Son una raza de individuos incorruptibles, no se los puede sobornar, no hay manera de persuadirlos para que se unan a nuestros propósitos, a nuestra ideología, a nuestra santa parroquia. Son impermeables al chantaje, a las amenazas, a la extorsión. Los sobrios son una estirpe de personas insoportablemente íntegras. Resulta en extremo complicado hallar su punto débil, siempre se mantienen firmes e impávidas. Los sobrios nos juzgan, ceñudos, con sus ojillos despiertos. No hay modo de someter su voluntad. A una dama sobria no hay varón emperejilado que la arrastre al huerto. Con ella no valen los argumentos tramposos ni las promesas de mera fábula.
Con qué facilidad una persona sobria derriba de un papirotazo los castillos artificiosos que los necios construyen en el aire. Con qué maestría traza un sobrio en la arena la línea recta y profunda entre la verdad y la mentira. Los sobrios contemplan con una sonrisa disimulada a todos esos tontos que chapotean como focas torpes e indolentes en las aguas turbias del alcohol o en las playas de la mendacidad. Observan con desprecio cómo bajan navegando los idiotas, sumergidos hasta la nariz, por el río turbulento del pensamiento único. Los sobrios examinan pacientemente el parloteo interminable del tuercebotas, los aspavientos pueriles del majadero, las visibles artimañas del zoquete, la doblez de aquel siniestro y ladino vendehumos.
Tratamos de ofrecer a los sobrios unos tomates a un precio exorbitado, pero recelan, descubren de inmediato el timo. Tratamos de venderles a nuestra hermana, a nuestra madre, pero recelan, descubren al instante que somos trapaceros, gentes ruines, miserables, bribones huérfanos de escrúpulos. Los sobrios nos arropan para que durmamos la mona, que tantos esfuerzos hacemos en vano por vestirla de seda. Nada lograremos de un sobrio, no conseguiremos tronchar el tallo de sus principios. Como payasos de sonrisas desdibujadas, como ovejas indefensas y espantadas, revolotean los miembros de la masa borreguera en torno al pedestal de los sobrios. Hacia ellos alzan suplicantes sus pezuñas de borrico, balbuceando plegarias. Hacia ellos dirigen sus patéticos ruegos: «Ay de mí. Consiente mi capricho, persona sobria. Comulga con mis ideas, participa de mi farsa, déjate seducir por mis patrañas», exclama un mamarracho con la cabeza coronada por cuatro mechones pajizos, erigido este singular carnero en portavoz del gremio adoctrinado.

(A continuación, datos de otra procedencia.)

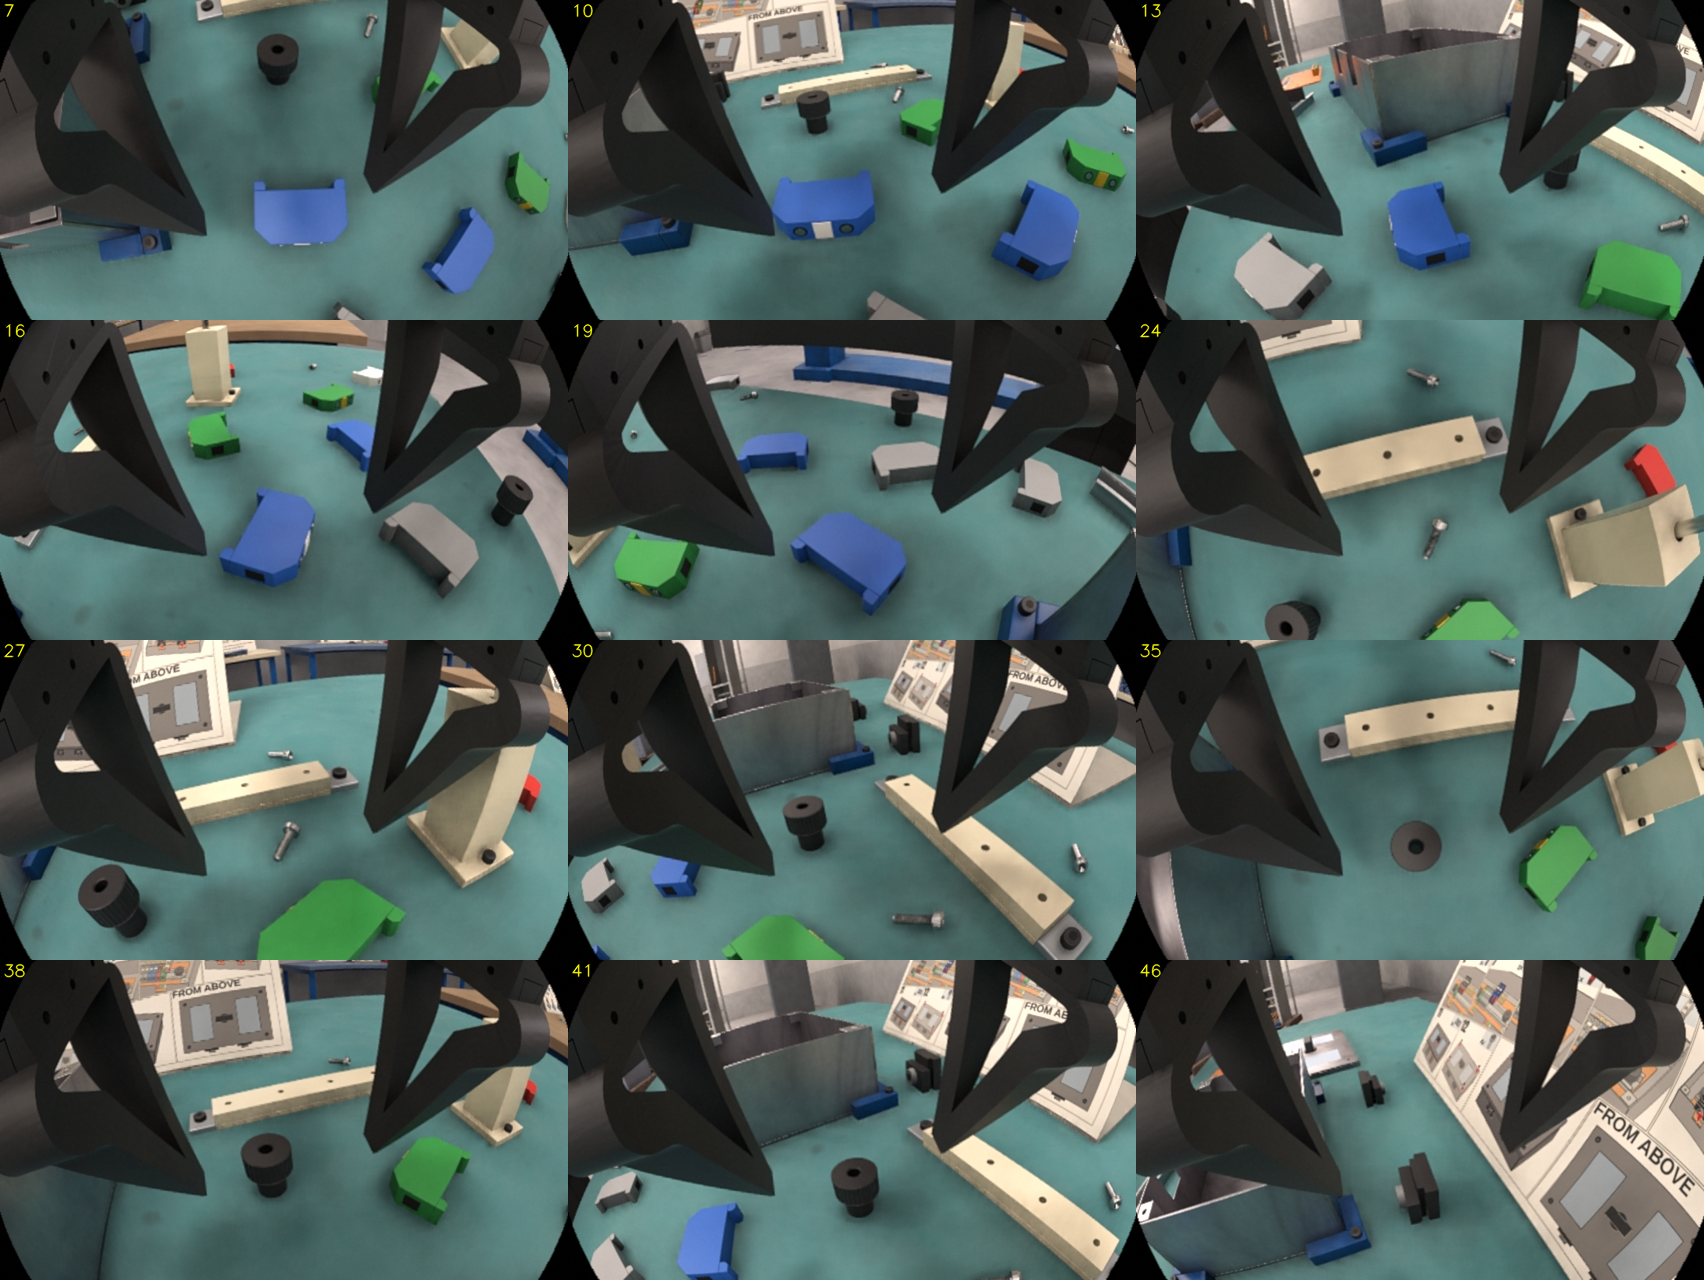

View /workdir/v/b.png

Pero los sobrios, encaramados en el tribunal pétreo del sentido común, se santiguan unánimemente y rematan el noble ademán con un precioso corte de mangas.
Cuánto desconcierta un sobrio nuestro espíritu mezquino, nuestros anhelos cicateros. Cuánto nos hace palidecer el rostro hermético de un sobrio, cuánto nos aterra su rectitud marmórea, su conducta imperturbable. Y cómo duelen los zurriagazos que nos inflige en el trasero el látigo de su coherencia, de su aplomo, de su serenidad. «Yo, sujeto sobrio —nos dice uno, relamiéndose, arrebatándonos la colilla—, te mido a ti el lomo, pintamonas.»